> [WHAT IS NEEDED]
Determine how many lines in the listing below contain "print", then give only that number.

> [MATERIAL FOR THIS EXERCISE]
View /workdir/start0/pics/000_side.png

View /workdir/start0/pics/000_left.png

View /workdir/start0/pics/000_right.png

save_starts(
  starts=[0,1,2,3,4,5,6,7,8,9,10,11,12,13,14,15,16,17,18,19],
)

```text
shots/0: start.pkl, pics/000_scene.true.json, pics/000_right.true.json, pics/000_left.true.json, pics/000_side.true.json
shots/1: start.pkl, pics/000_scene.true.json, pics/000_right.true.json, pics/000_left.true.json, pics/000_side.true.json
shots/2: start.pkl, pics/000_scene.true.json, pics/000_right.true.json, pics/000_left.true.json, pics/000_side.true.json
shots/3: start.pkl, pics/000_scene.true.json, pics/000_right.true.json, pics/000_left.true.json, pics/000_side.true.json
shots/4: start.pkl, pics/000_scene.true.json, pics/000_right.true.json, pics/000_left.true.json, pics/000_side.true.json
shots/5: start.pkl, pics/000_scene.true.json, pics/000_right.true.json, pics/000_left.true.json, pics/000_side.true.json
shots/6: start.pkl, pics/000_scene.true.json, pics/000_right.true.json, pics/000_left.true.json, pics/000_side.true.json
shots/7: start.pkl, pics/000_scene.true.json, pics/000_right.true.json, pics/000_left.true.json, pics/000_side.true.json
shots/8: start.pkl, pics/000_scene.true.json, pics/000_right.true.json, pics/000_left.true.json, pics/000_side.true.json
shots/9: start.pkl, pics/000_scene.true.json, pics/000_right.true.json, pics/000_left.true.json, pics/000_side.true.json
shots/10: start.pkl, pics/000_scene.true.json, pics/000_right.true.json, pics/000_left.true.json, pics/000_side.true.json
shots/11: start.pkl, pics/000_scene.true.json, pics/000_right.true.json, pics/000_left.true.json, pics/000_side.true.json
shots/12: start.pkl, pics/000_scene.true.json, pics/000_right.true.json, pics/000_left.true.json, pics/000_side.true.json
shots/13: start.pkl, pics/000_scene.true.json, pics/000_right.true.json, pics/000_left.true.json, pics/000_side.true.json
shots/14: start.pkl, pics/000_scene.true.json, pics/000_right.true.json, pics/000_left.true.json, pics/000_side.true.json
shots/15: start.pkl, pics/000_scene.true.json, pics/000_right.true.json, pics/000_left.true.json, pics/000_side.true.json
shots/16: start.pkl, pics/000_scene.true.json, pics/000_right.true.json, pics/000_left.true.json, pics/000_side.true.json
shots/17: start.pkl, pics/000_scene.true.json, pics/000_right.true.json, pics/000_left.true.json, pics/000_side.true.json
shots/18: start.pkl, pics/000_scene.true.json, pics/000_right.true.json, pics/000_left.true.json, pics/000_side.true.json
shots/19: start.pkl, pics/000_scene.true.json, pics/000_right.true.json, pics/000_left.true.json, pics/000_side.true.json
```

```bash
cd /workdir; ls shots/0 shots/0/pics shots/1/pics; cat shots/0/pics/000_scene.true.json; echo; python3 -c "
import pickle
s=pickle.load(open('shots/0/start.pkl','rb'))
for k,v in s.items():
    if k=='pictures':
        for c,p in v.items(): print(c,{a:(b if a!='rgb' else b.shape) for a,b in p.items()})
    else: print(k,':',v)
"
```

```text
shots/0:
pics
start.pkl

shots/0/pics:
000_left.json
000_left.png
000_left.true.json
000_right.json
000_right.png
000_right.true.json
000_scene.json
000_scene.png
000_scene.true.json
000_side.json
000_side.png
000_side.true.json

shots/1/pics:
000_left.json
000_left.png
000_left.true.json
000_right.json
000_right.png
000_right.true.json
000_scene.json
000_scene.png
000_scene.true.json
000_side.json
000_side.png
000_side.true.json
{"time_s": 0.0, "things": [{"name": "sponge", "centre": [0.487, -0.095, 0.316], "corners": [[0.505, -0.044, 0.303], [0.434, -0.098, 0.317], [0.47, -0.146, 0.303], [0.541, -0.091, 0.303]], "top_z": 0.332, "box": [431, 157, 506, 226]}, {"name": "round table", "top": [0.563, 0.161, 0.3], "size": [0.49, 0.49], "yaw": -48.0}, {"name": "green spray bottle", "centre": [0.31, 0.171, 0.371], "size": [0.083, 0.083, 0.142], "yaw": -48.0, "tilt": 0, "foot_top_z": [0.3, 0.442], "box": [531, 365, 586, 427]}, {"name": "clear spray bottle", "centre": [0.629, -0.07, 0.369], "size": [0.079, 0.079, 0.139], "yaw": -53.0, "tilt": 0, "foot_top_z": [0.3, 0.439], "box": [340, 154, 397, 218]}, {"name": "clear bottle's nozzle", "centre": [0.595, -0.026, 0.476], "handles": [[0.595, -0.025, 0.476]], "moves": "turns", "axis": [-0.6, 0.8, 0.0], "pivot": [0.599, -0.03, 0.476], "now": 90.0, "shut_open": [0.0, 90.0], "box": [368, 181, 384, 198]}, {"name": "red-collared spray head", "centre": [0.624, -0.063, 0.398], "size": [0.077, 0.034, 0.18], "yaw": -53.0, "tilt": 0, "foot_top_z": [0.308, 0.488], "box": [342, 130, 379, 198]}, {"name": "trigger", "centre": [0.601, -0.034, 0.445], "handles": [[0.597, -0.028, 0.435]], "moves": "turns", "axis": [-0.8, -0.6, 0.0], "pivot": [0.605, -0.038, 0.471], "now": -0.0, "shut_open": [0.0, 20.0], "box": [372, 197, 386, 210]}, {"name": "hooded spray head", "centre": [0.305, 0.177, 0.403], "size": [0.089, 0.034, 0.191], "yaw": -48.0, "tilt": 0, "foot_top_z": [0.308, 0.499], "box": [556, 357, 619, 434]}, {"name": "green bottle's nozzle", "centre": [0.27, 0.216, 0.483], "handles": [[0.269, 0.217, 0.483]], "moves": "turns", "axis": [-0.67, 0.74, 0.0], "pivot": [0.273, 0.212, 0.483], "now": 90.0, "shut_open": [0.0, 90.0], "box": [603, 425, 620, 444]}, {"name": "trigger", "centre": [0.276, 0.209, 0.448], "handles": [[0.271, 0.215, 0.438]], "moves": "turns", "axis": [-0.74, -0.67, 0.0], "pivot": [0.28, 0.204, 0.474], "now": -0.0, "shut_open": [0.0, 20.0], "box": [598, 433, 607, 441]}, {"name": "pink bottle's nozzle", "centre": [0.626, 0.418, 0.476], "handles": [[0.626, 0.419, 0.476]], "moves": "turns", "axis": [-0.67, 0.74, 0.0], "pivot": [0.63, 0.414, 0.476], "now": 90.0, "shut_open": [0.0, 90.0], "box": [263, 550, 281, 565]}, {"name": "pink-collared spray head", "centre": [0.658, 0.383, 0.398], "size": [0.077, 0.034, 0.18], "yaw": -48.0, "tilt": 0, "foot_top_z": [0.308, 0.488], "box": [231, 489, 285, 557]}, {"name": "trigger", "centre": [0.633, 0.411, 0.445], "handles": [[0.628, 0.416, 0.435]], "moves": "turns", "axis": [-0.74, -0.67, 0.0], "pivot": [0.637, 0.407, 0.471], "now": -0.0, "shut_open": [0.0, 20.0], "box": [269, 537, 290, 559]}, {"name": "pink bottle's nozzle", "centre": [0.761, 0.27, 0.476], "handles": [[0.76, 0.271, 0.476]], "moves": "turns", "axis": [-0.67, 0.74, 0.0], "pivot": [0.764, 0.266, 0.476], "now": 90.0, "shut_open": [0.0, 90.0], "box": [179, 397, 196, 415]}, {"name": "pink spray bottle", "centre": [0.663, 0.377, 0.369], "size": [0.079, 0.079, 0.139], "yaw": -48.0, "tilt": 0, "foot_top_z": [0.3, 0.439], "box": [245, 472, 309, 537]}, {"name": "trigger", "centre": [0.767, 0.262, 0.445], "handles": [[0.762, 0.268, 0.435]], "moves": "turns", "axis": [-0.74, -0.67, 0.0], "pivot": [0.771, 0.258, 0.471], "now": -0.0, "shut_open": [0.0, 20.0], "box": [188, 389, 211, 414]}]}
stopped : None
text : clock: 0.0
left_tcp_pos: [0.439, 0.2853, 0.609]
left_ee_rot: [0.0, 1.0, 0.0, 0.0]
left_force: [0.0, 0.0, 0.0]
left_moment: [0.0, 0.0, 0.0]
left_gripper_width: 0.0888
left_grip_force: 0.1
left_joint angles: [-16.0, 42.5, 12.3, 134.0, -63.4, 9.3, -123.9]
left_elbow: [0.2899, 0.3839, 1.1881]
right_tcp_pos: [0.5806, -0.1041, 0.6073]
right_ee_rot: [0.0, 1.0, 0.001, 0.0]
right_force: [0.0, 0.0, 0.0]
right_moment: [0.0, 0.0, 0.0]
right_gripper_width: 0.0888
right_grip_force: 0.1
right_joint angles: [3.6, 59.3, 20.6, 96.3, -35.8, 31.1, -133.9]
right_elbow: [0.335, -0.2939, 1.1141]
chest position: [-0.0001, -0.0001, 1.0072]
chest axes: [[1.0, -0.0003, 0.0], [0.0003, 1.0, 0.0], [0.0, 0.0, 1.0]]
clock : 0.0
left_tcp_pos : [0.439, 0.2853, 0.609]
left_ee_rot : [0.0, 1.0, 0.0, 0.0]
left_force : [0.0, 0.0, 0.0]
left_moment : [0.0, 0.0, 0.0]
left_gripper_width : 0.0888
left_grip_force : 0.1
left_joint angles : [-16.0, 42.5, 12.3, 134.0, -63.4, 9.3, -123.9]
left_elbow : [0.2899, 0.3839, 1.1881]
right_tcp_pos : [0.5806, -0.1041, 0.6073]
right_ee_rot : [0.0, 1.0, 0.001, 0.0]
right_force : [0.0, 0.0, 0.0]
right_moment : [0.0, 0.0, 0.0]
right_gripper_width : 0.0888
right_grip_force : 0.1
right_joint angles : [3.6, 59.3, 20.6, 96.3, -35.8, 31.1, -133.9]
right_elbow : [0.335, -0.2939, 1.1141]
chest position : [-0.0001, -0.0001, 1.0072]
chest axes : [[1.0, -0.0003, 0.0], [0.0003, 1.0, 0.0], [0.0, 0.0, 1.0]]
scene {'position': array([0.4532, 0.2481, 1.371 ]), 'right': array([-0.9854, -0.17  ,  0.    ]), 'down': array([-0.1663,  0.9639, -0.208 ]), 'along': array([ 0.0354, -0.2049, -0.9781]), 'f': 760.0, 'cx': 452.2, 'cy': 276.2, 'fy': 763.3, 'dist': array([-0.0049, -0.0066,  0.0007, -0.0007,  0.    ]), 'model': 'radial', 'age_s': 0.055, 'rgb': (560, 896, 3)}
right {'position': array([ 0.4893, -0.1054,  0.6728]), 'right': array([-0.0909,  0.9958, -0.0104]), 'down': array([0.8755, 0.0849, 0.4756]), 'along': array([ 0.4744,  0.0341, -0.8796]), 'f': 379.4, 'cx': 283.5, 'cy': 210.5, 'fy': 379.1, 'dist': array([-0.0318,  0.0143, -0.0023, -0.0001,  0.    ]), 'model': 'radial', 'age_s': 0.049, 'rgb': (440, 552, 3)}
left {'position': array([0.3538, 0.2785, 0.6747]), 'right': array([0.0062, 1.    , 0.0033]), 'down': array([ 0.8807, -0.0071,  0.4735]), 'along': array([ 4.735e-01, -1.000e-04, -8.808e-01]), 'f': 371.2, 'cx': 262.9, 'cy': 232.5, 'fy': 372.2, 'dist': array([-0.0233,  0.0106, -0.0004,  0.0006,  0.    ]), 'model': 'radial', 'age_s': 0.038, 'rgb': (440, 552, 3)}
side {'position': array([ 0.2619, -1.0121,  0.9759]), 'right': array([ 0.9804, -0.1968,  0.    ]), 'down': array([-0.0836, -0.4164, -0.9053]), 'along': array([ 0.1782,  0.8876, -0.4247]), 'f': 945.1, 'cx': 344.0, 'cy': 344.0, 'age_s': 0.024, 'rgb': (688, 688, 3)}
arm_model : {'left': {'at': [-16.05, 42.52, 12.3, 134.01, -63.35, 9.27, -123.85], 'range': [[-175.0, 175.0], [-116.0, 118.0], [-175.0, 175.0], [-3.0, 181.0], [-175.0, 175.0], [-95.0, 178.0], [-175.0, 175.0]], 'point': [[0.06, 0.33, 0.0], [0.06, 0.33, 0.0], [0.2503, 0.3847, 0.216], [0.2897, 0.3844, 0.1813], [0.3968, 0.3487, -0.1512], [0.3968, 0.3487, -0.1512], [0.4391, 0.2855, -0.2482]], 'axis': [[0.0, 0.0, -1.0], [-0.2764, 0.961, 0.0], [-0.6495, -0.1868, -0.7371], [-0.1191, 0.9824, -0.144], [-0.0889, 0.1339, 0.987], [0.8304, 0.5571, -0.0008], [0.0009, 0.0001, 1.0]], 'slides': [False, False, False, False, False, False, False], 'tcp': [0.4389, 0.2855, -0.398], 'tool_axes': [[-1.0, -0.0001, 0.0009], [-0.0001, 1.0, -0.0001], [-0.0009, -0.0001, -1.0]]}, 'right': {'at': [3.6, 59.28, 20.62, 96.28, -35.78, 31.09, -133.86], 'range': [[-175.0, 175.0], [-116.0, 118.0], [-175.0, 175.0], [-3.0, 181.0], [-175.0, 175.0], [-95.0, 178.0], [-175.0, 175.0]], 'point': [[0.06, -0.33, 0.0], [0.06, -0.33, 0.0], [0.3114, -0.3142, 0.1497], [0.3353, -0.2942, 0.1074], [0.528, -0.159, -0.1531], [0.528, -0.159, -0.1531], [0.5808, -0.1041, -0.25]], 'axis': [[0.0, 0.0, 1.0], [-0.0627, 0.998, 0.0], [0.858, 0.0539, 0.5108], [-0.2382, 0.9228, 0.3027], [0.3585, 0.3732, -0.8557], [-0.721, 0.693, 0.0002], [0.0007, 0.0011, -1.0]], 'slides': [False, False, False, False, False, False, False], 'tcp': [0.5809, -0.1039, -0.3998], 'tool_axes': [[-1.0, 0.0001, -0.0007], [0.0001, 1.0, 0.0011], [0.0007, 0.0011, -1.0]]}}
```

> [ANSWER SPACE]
2